我想进行Python的时间加减运算

import time
import datetime
t=input()
t=time.strptime(t,'%H:%M:%S')
H,M,S=t[3:6]
seconds=eval(input())
seconds=seconds%(24*3600)
hour=seconds//3600
seconds%=3600
minutes=seconds//60
seconds%=60
t1=datetime.timedelta(hours=H+hour,minutes=M+minutes,seconds=seconds+S)
print(t1)
这个是我写的代码   

运行结果如下

我想删除前面的1 days怎么办啊

是想删除前面的days, 数还需要添加到后面的时分秒吗?

试下这个:

import time
import datetime
t=input()
t=time.strptime(t,'%H:%M:%S')
H,M,S=t[3:6]
seconds=eval(input())
seconds=seconds%(24*3600)
hour=seconds//3600
seconds%=3600
minutes=seconds//60
seconds%=60
t1=datetime.timedelta(hours=H+hour,minutes=M+minutes,seconds=seconds+S)
print(t1)

from datetime import timedelta
def format_timedelta(td):
    minutes, seconds = divmod(td.seconds + td.days * 86400, 60)
    hours, minutes = divmod(minutes, 60)
    return '{:d}:{:02d}:{:02d}'.format(hours, minutes, seconds)
str_t1 = str(t1)
format_timedelta(timedelta(days=int(str_t1.split(' ')[0]), 
                           hours=int(str_t1.split(' ')[2].split(':')[0]), 
                           minutes=int(str_t1.split(':')[1]), 
                           seconds=int(str_t1.split(':')[2])))
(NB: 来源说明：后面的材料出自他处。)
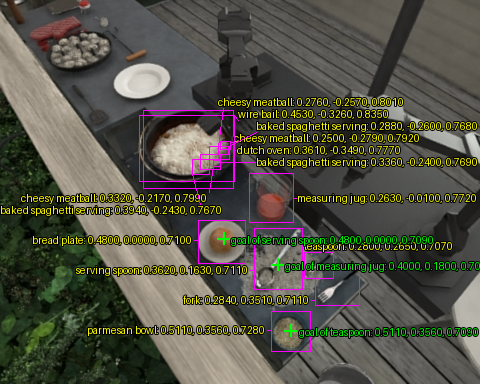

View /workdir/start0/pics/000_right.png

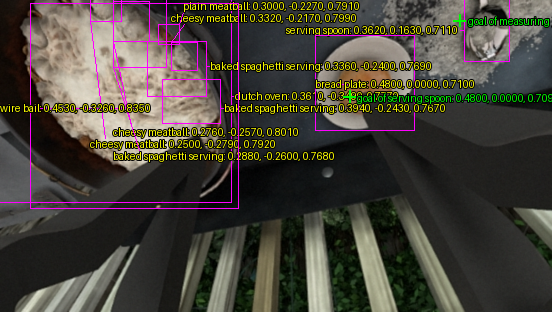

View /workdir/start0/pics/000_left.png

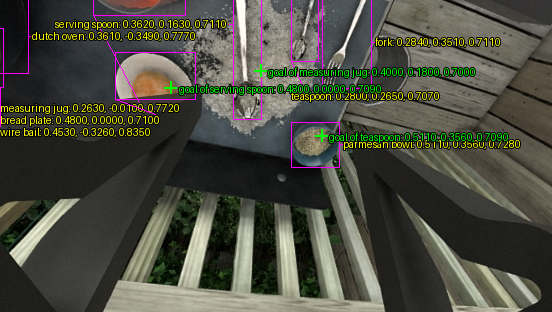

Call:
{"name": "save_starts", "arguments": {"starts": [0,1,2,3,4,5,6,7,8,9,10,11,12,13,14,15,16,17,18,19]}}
要删除前面日期的话，就再用一次timedelta函数去减。

import time
import datetime
t = input()
t = time.strptime(t, '%H:%M:%S')
H, M, S = t[3:6]
seconds = eval(input())
seconds = seconds % (24*3600)
hour = seconds//3600
seconds %= 3600
minutes = seconds//60
seconds %= 60
t1 = datetime.timedelta(hours=H+hour, minutes=M+minutes, seconds=seconds+S)
days=t1.days
t1=t1-datetime.timedelta(days=days)
print(t1)